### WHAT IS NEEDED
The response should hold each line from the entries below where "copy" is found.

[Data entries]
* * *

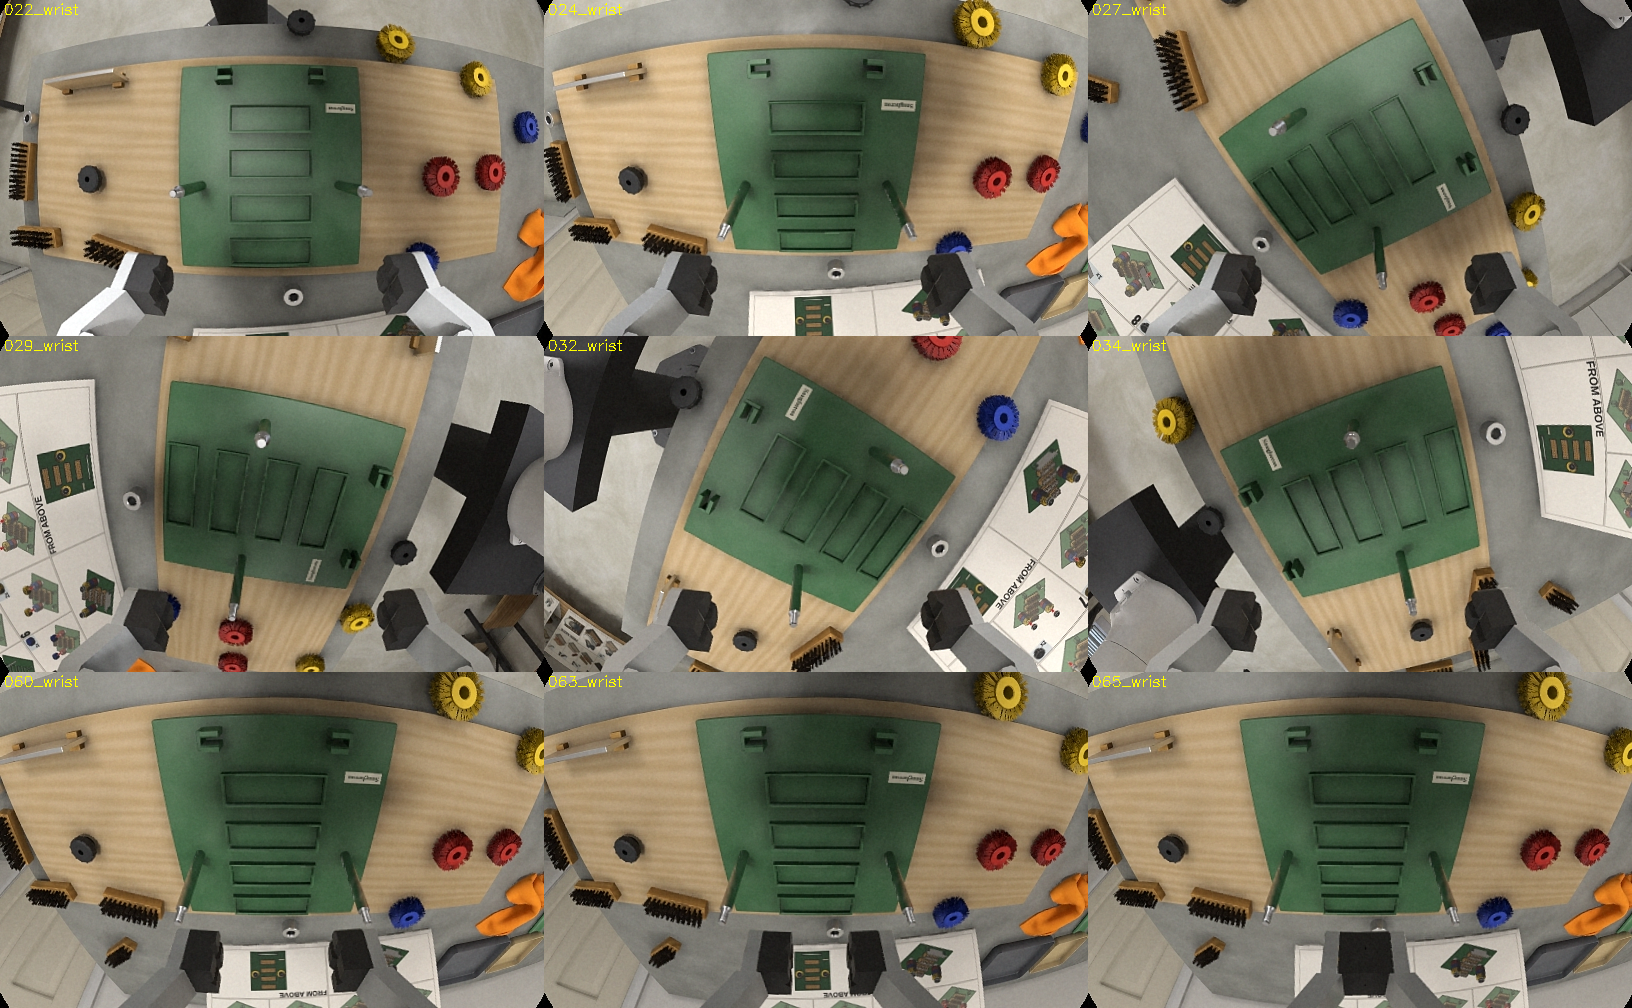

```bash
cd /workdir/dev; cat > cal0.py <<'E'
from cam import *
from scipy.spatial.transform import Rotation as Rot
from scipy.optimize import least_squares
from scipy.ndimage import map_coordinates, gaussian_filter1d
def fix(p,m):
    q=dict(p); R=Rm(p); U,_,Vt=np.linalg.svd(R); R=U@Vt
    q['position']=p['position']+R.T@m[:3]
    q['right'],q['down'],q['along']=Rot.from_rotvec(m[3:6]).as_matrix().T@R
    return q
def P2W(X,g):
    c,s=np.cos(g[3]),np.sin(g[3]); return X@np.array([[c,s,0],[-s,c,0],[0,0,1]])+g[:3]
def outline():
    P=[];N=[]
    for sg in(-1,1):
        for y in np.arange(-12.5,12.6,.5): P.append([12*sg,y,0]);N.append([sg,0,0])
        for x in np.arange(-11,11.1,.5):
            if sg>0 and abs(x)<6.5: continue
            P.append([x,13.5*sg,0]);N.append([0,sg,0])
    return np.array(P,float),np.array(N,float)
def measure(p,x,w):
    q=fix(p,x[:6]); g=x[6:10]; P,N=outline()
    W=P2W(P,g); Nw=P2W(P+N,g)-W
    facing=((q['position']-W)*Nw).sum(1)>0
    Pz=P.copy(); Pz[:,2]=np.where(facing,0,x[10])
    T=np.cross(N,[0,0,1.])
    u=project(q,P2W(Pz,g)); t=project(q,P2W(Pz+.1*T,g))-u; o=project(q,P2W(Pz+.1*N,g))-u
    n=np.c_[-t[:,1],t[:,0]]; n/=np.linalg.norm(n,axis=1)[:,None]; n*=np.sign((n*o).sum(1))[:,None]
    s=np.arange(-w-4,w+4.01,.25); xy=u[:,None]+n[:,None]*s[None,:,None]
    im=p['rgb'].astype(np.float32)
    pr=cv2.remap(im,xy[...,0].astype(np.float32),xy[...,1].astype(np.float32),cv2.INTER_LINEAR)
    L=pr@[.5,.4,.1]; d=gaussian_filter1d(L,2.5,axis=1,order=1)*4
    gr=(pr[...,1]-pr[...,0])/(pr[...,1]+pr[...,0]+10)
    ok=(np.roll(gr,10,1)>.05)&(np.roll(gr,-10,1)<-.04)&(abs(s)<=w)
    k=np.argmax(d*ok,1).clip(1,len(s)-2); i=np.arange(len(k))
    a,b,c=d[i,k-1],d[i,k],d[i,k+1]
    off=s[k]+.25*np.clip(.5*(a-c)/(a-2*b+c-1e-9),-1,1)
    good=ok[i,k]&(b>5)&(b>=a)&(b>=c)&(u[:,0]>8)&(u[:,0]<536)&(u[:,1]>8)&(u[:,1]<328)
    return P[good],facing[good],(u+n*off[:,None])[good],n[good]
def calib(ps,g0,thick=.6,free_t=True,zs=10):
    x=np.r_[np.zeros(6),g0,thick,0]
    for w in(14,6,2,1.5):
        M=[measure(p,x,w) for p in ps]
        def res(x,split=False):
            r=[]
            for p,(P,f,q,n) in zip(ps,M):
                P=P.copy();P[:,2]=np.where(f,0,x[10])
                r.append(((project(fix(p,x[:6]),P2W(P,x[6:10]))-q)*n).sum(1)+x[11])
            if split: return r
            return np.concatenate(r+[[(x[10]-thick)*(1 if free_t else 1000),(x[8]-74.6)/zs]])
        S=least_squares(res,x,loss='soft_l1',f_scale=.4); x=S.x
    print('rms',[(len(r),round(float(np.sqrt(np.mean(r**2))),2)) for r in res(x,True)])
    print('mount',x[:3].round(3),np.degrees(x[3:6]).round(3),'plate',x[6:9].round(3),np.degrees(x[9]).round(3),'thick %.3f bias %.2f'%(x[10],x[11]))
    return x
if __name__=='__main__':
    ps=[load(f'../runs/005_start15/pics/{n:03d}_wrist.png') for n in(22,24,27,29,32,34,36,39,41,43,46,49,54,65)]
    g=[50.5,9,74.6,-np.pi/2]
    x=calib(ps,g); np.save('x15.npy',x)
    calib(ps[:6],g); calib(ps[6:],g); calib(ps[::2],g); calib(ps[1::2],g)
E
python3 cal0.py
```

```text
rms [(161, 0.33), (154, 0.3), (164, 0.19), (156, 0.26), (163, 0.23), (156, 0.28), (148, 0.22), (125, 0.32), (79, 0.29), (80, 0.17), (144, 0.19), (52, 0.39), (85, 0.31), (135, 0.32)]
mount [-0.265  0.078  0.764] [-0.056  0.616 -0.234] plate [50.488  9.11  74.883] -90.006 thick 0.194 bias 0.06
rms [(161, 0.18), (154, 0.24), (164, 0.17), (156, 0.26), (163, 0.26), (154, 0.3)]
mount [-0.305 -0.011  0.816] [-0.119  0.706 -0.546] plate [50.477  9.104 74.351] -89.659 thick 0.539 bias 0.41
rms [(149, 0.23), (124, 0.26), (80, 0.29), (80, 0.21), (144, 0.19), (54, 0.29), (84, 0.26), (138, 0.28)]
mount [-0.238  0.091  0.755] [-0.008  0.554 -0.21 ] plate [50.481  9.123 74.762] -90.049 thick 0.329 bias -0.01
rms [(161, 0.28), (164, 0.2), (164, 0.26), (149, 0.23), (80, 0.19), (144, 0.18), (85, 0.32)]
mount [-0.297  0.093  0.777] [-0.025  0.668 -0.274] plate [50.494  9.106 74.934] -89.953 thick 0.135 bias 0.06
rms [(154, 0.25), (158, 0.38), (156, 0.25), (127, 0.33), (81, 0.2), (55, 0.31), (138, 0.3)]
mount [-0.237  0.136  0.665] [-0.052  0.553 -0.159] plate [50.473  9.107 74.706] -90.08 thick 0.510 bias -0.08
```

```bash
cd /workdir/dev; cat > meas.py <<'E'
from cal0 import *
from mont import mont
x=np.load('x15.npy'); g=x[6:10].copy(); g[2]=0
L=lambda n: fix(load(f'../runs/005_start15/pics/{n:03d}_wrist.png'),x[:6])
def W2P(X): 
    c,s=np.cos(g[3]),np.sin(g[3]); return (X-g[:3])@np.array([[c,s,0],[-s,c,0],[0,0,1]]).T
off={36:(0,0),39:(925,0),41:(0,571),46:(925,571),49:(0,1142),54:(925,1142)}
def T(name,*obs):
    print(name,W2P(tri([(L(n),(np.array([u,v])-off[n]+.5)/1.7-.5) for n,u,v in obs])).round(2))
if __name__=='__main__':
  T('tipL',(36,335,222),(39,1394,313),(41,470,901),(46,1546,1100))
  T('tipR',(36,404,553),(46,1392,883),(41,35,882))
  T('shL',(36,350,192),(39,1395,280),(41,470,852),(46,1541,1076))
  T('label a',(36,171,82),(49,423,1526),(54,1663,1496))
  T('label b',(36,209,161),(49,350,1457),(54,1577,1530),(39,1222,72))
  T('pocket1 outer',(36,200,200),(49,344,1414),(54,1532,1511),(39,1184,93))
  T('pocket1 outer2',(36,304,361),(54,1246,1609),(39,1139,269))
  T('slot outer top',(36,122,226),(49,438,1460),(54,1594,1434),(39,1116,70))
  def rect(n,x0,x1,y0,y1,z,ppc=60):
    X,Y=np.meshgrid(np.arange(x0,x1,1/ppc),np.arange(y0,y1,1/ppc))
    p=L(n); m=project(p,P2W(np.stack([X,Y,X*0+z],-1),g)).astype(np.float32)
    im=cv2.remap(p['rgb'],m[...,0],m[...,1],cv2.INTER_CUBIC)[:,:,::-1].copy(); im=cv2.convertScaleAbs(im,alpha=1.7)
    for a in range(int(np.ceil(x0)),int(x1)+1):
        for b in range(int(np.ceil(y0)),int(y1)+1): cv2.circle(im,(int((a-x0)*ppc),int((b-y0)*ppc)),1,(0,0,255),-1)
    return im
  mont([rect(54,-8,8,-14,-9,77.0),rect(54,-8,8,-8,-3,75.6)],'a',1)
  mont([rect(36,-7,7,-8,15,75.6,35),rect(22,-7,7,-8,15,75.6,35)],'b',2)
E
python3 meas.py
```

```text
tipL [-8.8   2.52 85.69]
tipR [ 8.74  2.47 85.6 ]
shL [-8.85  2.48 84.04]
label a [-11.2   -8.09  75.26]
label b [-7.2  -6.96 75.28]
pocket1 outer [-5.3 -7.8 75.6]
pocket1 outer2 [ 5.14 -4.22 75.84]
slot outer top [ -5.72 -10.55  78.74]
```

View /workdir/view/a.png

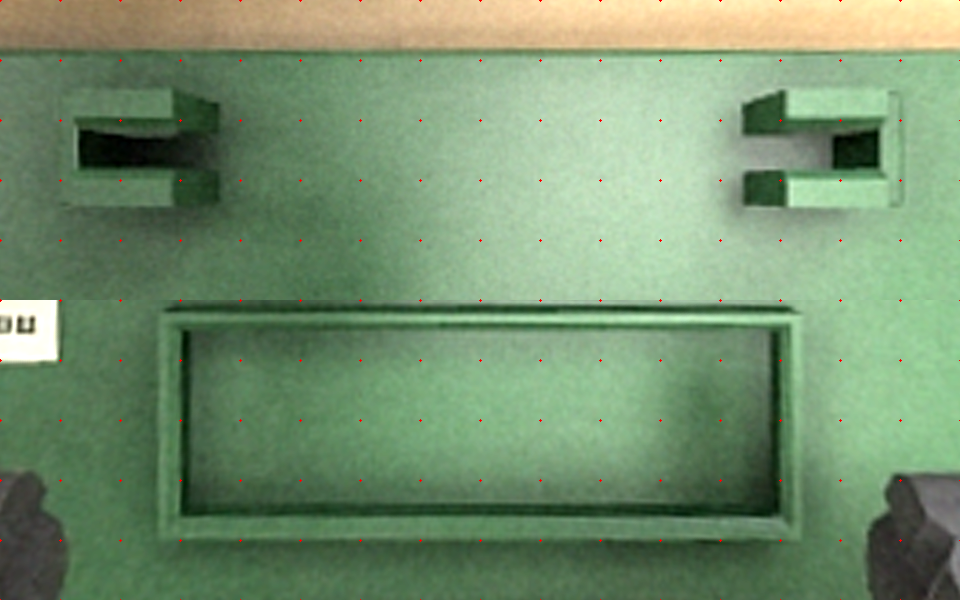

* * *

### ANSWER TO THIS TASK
    Pz=P.copy(); Pz[:,2]=np.where(facing,0,x[10])
                P=P.copy();P[:,2]=np.where(f,0,x[10])
x=np.load('x15.npy'); g=x[6:10].copy(); g[2]=0
    im=cv2.remap(p['rgb'],m[...,0],m[...,1],cv2.INTER_CUBIC)[:,:,::-1].copy(); im=cv2.convertScaleAbs(im,alpha=1.7)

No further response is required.